Rebecca Riger Tsurumi has worked as a journalist and editor in Latin America and the United States. She has published extensively about Asians in Latin America and wrote about Brazilian and Korean trading companies in Sogoshosha: Engines of Export-Based Growth (1984, Institute for Research on Public Policy). A Latinamericanist, she received a Ph.D. in Hispanic literature from the CUNY Graduate Center and has taught at CUNY, SUNY, Pace, and Adelphi Universities.  

Araceli Tinajero is associate professor at The City College of New York and The Graduate Center and is one of the founders of the Mexico Study Group at the Bildner Center for Western Hemisphere Studies. She is the author of Orientalismo en el modernismo hispanoamericano (2004), El lector de tabaquería (2007), and El Lector: A History of the Cigar Factory Reader (2010). She is the editor of Cultura y letras cubanas en el siglo XXI (2010) and is currently co-editing Technology and Culture in Twentieth Century Mexico.
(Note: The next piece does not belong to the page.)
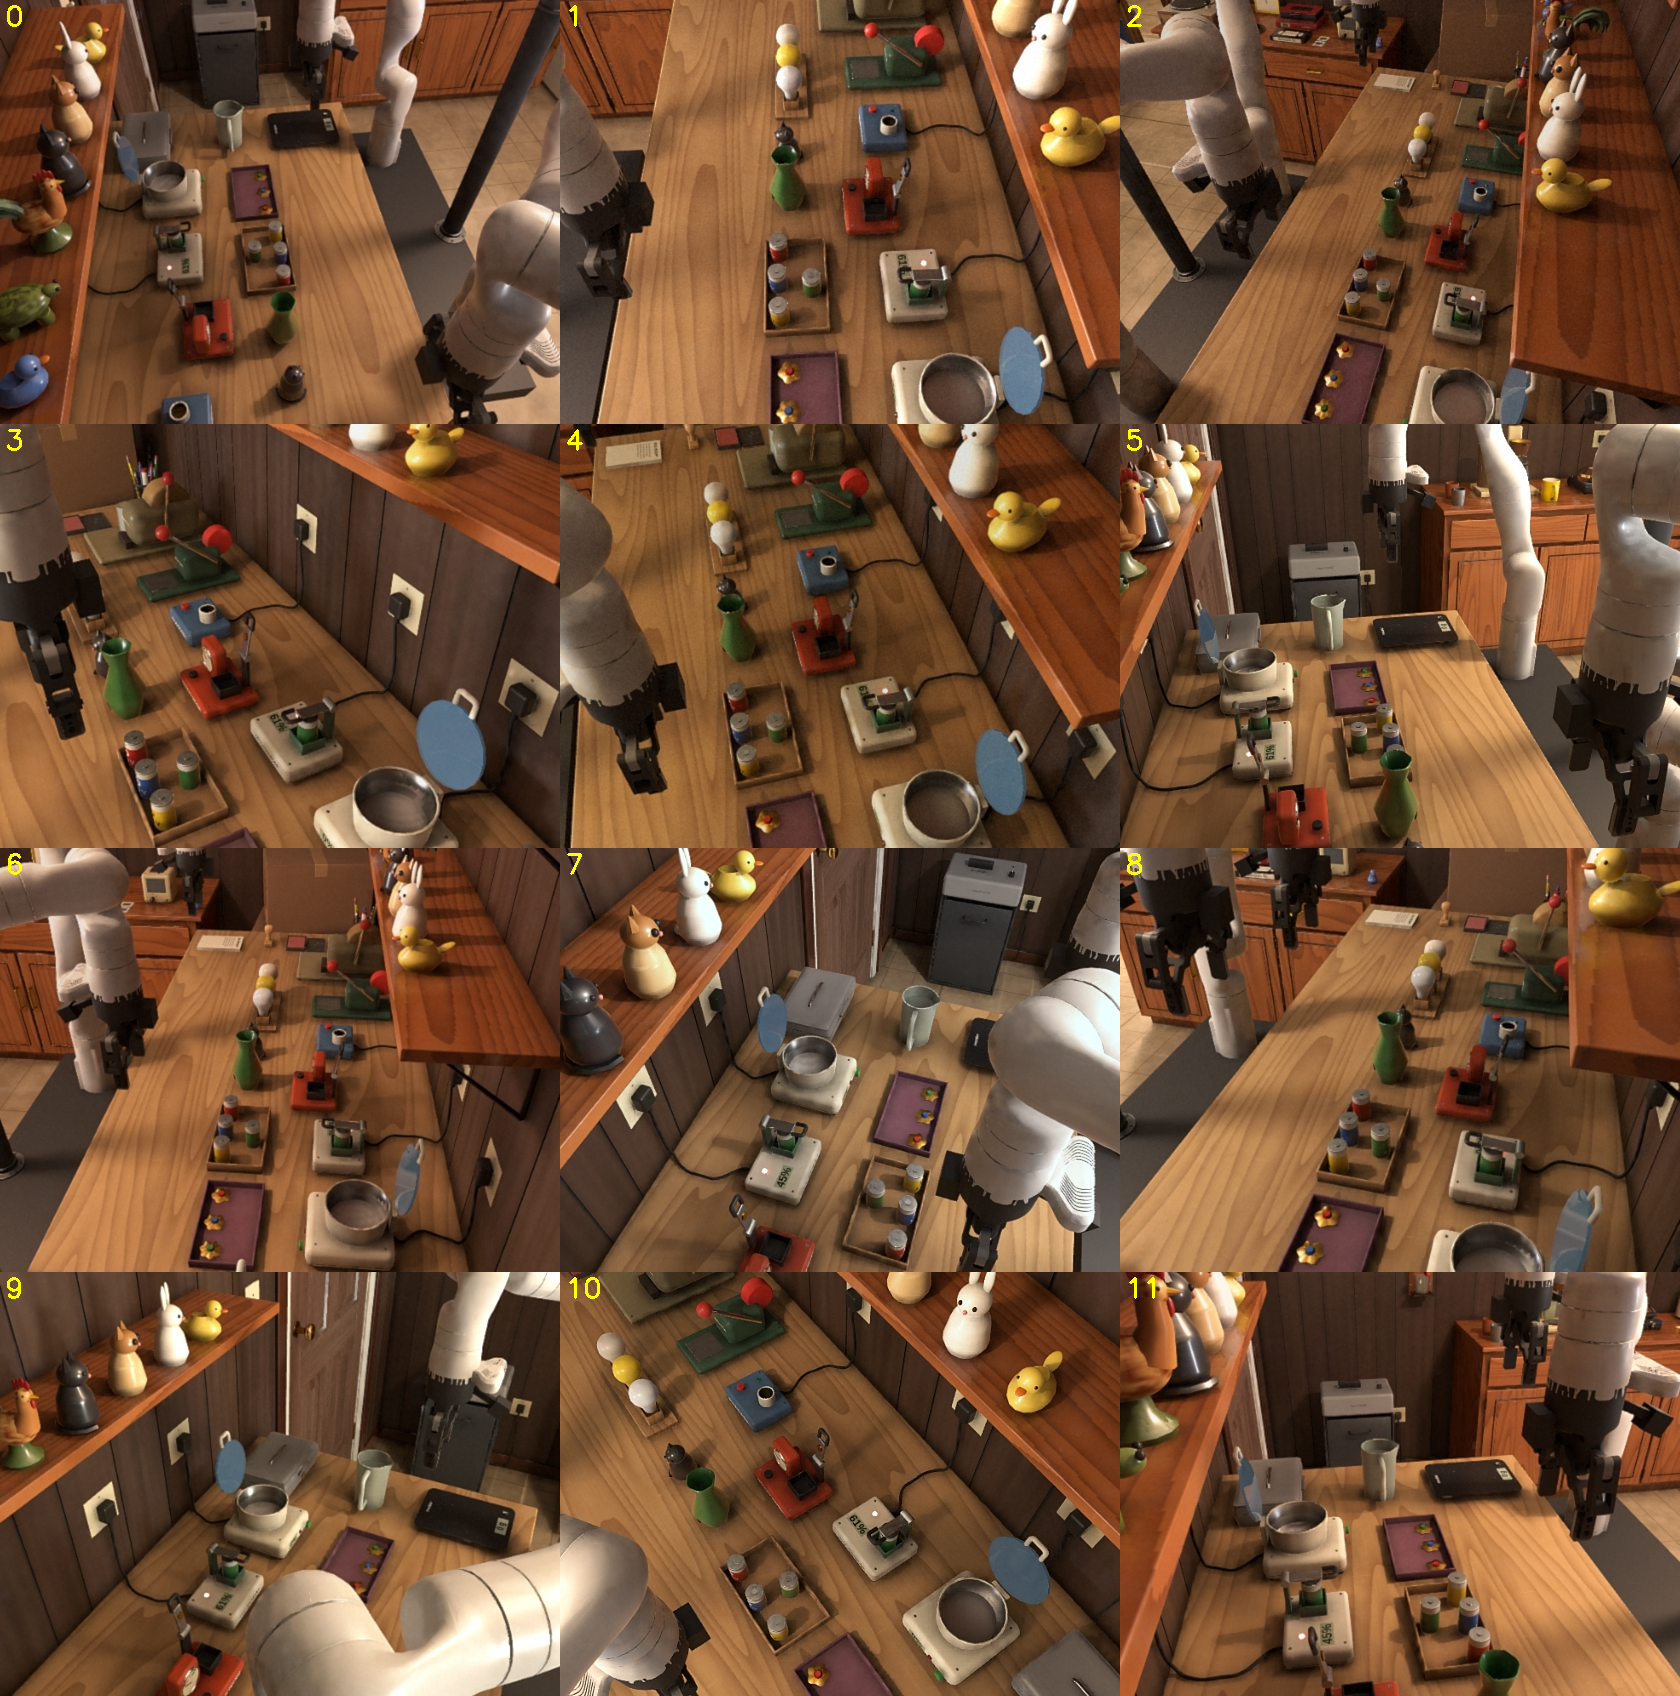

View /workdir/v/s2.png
Her last book, Kokoro, una mexicana en Japón, was released by Editorial Verbum in 2012.

Miguel Angel Zapata, associate professor of romance languages and literatures at Hofstra and a Peruvian poet and scholar, is considered one of the most innovative poets of his generation in Peru and one of the most influential poetic voices in Latin America. Zapata was awarded the 2011 Latino Literature Prize in the Poetry category for Fragmentos de una manzana y otros poemas, (Biblioteca Sibila/BBVA Foundation). Among his other works are Moradas de la voz. Notas sobre poesía latinoamericana contemporánea (2002), Mario Vargas Llosa and the Persistence of Memory (2006), and Poesía selecta (2010).